Председатель кебеле не отрывал глаз от документа. Он не слушал, что говорил Таддесе. Остальные кивали головами, соглашаясь со сказанным. Таддесе повернулся к журналистам:
– На вас, журналистах, лежит большая ответственность за внедрение нашего лозунга в сознание масс. Я знаю, в Министерстве информации все революционные начинания душат окопавшиеся там оппортунисты. Но ничего, доберемся и до них. Скоро я перейду в ваше учреждение… Будем вместе бороться… Да что ты уткнулся в эту бумагу? Тебе бы только личные дела читать. Слышал, что я сказал? – с раздражением бросил Таддесе, посмотрев на председателя кебеле.
Тот выпятил нижнюю губу:
– Удивительно!

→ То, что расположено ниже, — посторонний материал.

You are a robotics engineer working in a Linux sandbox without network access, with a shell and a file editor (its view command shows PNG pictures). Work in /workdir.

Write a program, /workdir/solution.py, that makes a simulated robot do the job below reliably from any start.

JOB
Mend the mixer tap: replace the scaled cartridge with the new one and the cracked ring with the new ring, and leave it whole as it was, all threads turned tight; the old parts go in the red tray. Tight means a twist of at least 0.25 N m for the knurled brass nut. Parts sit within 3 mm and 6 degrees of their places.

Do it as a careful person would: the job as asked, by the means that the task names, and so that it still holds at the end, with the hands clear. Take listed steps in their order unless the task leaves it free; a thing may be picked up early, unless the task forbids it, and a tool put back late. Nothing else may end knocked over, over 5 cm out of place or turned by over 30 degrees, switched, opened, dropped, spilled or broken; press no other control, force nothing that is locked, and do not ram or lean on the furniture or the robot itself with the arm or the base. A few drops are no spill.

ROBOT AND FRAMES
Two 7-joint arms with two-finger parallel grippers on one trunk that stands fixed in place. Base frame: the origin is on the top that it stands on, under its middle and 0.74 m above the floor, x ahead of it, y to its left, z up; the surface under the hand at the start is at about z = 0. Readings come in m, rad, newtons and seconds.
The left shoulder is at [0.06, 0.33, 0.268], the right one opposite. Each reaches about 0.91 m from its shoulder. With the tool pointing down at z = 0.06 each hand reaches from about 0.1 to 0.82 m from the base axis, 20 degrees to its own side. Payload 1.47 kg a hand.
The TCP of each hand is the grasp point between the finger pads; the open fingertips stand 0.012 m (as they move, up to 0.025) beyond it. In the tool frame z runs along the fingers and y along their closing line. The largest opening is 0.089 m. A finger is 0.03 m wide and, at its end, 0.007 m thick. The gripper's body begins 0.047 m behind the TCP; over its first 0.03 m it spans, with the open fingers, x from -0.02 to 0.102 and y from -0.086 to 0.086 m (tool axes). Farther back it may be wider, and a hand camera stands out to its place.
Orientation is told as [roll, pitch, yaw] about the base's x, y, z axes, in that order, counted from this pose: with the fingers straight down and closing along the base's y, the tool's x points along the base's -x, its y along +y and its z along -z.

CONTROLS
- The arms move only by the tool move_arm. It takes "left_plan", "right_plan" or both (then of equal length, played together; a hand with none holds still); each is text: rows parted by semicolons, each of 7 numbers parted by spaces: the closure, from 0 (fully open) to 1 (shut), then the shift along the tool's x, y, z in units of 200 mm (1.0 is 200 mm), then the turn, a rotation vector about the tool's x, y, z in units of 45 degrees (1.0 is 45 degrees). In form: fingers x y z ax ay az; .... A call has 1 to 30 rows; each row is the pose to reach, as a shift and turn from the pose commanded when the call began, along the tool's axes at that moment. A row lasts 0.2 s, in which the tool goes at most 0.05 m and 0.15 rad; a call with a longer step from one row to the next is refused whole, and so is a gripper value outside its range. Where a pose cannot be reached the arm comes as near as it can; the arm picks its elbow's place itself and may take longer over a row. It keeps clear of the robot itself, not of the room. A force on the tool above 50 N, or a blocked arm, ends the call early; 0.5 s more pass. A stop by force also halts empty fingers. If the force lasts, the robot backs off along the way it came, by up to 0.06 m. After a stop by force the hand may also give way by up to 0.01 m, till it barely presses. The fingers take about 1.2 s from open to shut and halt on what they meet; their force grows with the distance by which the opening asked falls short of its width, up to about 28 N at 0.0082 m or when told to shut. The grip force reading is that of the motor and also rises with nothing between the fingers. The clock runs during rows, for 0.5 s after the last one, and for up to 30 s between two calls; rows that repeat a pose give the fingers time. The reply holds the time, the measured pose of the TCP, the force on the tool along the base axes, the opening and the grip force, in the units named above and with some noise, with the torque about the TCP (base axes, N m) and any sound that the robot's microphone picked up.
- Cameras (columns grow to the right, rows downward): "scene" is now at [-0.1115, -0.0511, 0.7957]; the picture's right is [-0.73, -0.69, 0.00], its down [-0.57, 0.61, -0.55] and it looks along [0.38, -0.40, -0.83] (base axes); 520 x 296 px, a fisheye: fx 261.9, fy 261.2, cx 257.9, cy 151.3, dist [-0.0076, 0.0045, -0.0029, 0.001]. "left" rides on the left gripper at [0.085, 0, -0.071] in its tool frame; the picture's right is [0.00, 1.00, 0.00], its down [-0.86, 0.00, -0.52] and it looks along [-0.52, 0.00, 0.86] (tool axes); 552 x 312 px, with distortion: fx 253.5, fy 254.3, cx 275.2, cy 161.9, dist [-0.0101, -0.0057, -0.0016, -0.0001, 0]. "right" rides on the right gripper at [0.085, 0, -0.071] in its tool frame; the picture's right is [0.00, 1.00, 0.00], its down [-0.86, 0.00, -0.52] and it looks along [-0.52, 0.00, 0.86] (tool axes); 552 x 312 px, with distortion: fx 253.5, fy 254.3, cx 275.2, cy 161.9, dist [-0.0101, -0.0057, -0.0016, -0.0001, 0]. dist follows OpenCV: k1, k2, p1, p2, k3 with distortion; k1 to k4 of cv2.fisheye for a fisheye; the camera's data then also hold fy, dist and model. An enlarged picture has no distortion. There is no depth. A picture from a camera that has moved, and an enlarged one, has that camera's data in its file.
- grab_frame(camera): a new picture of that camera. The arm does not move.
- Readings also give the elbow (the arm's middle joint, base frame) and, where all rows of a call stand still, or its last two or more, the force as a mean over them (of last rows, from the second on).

Послушай, что заявил представитель Дерга о деятельности Вассихона сегодня утром. Почти слово в слово повторяет то, что сказал вчера вечером на собрании Деррыбье.
– Что же он такого сказал? – насторожился Таддесе, его правая рука опять потянулась к бородке.
– Деррыбье призывал к неукоснительному соблюдению принципов демократического централизма в работе органов народной власти. Причем он имел в виду не только свой кебеле, но и другие. Он выдвинул требование: «Кебеле должен стать штабом революционного народа, а не игрушкой в руках враждующих группировок».
– Разве я вам не говорил? Он копает под нас.
– Если бы он ограничился только этим! Сегодня, буквально вот только сейчас, он собрал бойцов отряда защиты революции своего кебеле и заявил им: «Лозунг «Демократические права эксплуатируемым – немедленно!» ни по содержанию, ни по своим целям не отличается от лозунга ЭНРП «Временное народное правительство – немедленно!». Мелкая буржуазия прикрывает им свое стремление к власти, пытается извратить в своих целях сущность борьбы угнетенных масс за демократические права. Демократические права – это не дар свыше, а результат классовой борьбы, которая не завершится в один день. Без политической сознательности, организованности и участия самих масс в этой борьбе нечего и думать о победе. Поэтому выдвигать лозунг «Демократические права эксплуатируемым – немедленно!» сразу же после того, как революция перешла от обороны к наступлению, означает авантюристическую попытку использовать энтузиазм народа с целью взять власть в свои руки. По-иному невозможно трактовать этот призыв. Мы же должны выступить под лозунгом «Демократические права эксплуатируемым – через борьбу». Вот за что он агитирует в своем кебеле.